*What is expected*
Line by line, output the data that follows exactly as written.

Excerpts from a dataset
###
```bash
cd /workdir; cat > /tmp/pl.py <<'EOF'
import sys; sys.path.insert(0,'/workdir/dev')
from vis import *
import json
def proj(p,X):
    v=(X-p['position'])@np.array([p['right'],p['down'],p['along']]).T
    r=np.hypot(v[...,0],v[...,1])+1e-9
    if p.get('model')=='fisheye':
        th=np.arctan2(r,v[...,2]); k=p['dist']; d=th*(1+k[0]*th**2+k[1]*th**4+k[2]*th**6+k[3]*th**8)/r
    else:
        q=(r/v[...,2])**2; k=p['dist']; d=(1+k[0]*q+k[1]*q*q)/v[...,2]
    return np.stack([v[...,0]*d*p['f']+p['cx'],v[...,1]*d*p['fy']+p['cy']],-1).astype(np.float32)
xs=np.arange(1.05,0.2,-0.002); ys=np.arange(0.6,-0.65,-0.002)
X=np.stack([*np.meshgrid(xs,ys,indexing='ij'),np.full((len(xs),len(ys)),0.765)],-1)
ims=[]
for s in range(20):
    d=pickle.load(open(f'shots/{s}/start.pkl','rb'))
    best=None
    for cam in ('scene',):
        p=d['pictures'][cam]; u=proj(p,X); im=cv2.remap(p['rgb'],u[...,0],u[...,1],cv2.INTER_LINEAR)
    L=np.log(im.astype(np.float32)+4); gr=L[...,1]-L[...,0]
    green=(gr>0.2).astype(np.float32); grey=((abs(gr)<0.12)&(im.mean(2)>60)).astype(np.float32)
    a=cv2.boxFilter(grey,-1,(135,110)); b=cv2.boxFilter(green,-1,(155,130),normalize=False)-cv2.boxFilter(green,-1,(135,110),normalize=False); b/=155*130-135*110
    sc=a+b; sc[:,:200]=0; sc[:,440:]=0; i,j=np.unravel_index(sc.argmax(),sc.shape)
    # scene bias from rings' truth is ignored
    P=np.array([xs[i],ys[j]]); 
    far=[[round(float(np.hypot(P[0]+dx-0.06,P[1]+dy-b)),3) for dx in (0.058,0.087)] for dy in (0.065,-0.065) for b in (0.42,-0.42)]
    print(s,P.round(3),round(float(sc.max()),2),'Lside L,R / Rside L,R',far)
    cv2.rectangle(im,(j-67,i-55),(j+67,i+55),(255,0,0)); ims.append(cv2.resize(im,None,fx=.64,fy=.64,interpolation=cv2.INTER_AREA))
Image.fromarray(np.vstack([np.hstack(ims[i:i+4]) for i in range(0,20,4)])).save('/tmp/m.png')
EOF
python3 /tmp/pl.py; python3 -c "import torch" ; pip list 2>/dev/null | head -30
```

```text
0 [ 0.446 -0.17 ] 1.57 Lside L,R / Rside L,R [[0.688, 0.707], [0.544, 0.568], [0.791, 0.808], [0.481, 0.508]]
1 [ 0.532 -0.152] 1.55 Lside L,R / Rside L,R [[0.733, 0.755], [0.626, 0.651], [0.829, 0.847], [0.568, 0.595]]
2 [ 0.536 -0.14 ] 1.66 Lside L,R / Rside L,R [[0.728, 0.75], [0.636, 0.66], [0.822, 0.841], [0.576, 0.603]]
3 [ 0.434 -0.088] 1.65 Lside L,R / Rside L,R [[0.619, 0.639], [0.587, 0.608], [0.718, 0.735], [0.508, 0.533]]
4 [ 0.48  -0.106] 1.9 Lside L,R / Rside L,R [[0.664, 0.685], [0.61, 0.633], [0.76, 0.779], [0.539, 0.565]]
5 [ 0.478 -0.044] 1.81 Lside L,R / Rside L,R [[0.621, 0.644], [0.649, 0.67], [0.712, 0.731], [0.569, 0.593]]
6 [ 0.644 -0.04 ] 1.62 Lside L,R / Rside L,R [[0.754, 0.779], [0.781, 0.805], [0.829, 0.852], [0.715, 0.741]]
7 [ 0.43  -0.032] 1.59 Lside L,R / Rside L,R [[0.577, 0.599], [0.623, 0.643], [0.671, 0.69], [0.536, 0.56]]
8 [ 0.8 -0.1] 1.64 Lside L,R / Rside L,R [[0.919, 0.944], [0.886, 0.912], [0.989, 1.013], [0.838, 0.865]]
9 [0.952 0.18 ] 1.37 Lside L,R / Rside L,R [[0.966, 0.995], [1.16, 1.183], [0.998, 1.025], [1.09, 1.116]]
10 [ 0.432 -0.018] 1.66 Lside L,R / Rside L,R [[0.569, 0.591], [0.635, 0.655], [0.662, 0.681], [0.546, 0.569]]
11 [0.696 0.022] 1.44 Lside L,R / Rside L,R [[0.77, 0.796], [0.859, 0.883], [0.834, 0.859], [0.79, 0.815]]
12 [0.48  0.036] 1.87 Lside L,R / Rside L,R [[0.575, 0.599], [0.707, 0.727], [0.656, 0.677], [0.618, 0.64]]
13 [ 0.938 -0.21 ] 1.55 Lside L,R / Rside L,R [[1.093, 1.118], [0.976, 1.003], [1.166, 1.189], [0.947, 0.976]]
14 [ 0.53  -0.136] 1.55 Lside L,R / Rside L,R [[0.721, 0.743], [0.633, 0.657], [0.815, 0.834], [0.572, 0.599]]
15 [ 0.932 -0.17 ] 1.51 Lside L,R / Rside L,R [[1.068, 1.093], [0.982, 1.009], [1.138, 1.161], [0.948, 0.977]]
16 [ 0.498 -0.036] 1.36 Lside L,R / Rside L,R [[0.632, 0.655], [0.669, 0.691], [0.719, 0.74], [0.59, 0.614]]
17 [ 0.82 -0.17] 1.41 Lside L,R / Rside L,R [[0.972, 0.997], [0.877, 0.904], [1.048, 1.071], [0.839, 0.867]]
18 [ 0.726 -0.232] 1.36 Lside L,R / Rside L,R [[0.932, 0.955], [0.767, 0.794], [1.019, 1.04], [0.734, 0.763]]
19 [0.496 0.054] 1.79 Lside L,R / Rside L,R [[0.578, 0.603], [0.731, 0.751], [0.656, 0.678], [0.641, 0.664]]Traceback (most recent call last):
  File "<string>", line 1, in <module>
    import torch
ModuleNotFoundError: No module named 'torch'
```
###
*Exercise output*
```bash
cd /workdir; cat > /tmp/pl.py <<'EOF'
import sys; sys.path.insert(0,'/workdir/dev')
from vis import *
import json
def proj(p,X):
    v=(X-p['position'])@np.array([p['right'],p['down'],p['along']]).T
    r=np.hypot(v[...,0],v[...,1])+1e-9
    if p.get('model')=='fisheye':
        th=np.arctan2(r,v[...,2]); k=p['dist']; d=th*(1+k[0]*th**2+k[1]*th**4+k[2]*th**6+k[3]*th**8)/r
    else:
        q=(r/v[...,2])**2; k=p['dist']; d=(1+k[0]*q+k[1]*q*q)/v[...,2]
    return np.stack([v[...,0]*d*p['f']+p['cx'],v[...,1]*d*p['fy']+p['cy']],-1).astype(np.float32)
xs=np.arange(1.05,0.2,-0.002); ys=np.arange(0.6,-0.65,-0.002)
X=np.stack([*np.meshgrid(xs,ys,indexing='ij'),np.full((len(xs),len(ys)),0.765)],-1)
ims=[]
for s in range(20):
    d=pickle.load(open(f'shots/{s}/start.pkl','rb'))
    best=None
    for cam in ('scene',):
        p=d['pictures'][cam]; u=proj(p,X); im=cv2.remap(p['rgb'],u[...,0],u[...,1],cv2.INTER_LINEAR)
    L=np.log(im.astype(np.float32)+4); gr=L[...,1]-L[...,0]
    green=(gr>0.2).astype(np.float32); grey=((abs(gr)<0.12)&(im.mean(2)>60)).astype(np.float32)
    a=cv2.boxFilter(grey,-1,(135,110)); b=cv2.boxFilter(green,-1,(155,130),normalize=False)-cv2.boxFilter(green,-1,(135,110),normalize=False); b/=155*130-135*110
    sc=a+b; sc[:,:200]=0; sc[:,440:]=0; i,j=np.unravel_index(sc.argmax(),sc.shape)
    # scene bias from rings' truth is ignored
    P=np.array([xs[i],ys[j]]); 
    far=[[round(float(np.hypot(P[0]+dx-0.06,P[1]+dy-b)),3) for dx in (0.058,0.087)] for dy in (0.065,-0.065) for b in (0.42,-0.42)]
    print(s,P.round(3),round(float(sc.max()),2),'Lside L,R / Rside L,R',far)
    cv2.rectangle(im,(j-67,i-55),(j+67,i+55),(255,0,0)); ims.append(cv2.resize(im,None,fx=.64,fy=.64,interpolation=cv2.INTER_AREA))
Image.fromarray(np.vstack([np.hstack(ims[i:i+4]) for i in range(0,20,4)])).save('/tmp/m.png')
EOF
python3 /tmp/pl.py; python3 -c "import torch" ; pip list 2>/dev/null | head -30
```

```text
0 [ 0.446 -0.17 ] 1.57 Lside L,R / Rside L,R [[0.688, 0.707], [0.544, 0.568], [0.791, 0.808], [0.481, 0.508]]
1 [ 0.532 -0.152] 1.55 Lside L,R / Rside L,R [[0.733, 0.755], [0.626, 0.651], [0.829, 0.847], [0.568, 0.595]]
2 [ 0.536 -0.14 ] 1.66 Lside L,R / Rside L,R [[0.728, 0.75], [0.636, 0.66], [0.822, 0.841], [0.576, 0.603]]
3 [ 0.434 -0.088] 1.65 Lside L,R / Rside L,R [[0.619, 0.639], [0.587, 0.608], [0.718, 0.735], [0.508, 0.533]]
4 [ 0.48  -0.106] 1.9 Lside L,R / Rside L,R [[0.664, 0.685], [0.61, 0.633], [0.76, 0.779], [0.539, 0.565]]
5 [ 0.478 -0.044] 1.81 Lside L,R / Rside L,R [[0.621, 0.644], [0.649, 0.67], [0.712, 0.731], [0.569, 0.593]]
6 [ 0.644 -0.04 ] 1.62 Lside L,R / Rside L,R [[0.754, 0.779], [0.781, 0.805], [0.829, 0.852], [0.715, 0.741]]
7 [ 0.43  -0.032] 1.59 Lside L,R / Rside L,R [[0.577, 0.599], [0.623, 0.643], [0.671, 0.69], [0.536, 0.56]]
8 [ 0.8 -0.1] 1.64 Lside L,R / Rside L,R [[0.919, 0.944], [0.886, 0.912], [0.989, 1.013], [0.838, 0.865]]
9 [0.952 0.18 ] 1.37 Lside L,R / Rside L,R [[0.966, 0.995], [1.16, 1.183], [0.998, 1.025], [1.09, 1.116]]
10 [ 0.432 -0.018] 1.66 Lside L,R / Rside L,R [[0.569, 0.591], [0.635, 0.655], [0.662, 0.681], [0.546, 0.569]]
11 [0.696 0.022] 1.44 Lside L,R / Rside L,R [[0.77, 0.796], [0.859, 0.883], [0.834, 0.859], [0.79, 0.815]]
12 [0.48  0.036] 1.87 Lside L,R / Rside L,R [[0.575, 0.599], [0.707, 0.727], [0.656, 0.677], [0.618, 0.64]]
13 [ 0.938 -0.21 ] 1.55 Lside L,R / Rside L,R [[1.093, 1.118], [0.976, 1.003], [1.166, 1.189], [0.947, 0.976]]
14 [ 0.53  -0.136] 1.55 Lside L,R / Rside L,R [[0.721, 0.743], [0.633, 0.657], [0.815, 0.834], [0.572, 0.599]]
15 [ 0.932 -0.17 ] 1.51 Lside L,R / Rside L,R [[1.068, 1.093], [0.982, 1.009], [1.138, 1.161], [0.948, 0.977]]
16 [ 0.498 -0.036] 1.36 Lside L,R / Rside L,R [[0.632, 0.655], [0.669, 0.691], [0.719, 0.74], [0.59, 0.614]]
17 [ 0.82 -0.17] 1.41 Lside L,R / Rside L,R [[0.972, 0.997], [0.877, 0.904], [1.048, 1.071], [0.839, 0.867]]
18 [ 0.726 -0.232] 1.36 Lside L,R / Rside L,R [[0.932, 0.955], [0.767, 0.794], [1.019, 1.04], [0.734, 0.763]]
19 [0.496 0.054] 1.79 Lside L,R / Rside L,R [[0.578, 0.603], [0.731, 0.751], [0.656, 0.678], [0.641, 0.664]]Traceback (most recent call last):
  File "<string>", line 1, in <module>
    import torch
ModuleNotFoundError: No module named 'torch'
```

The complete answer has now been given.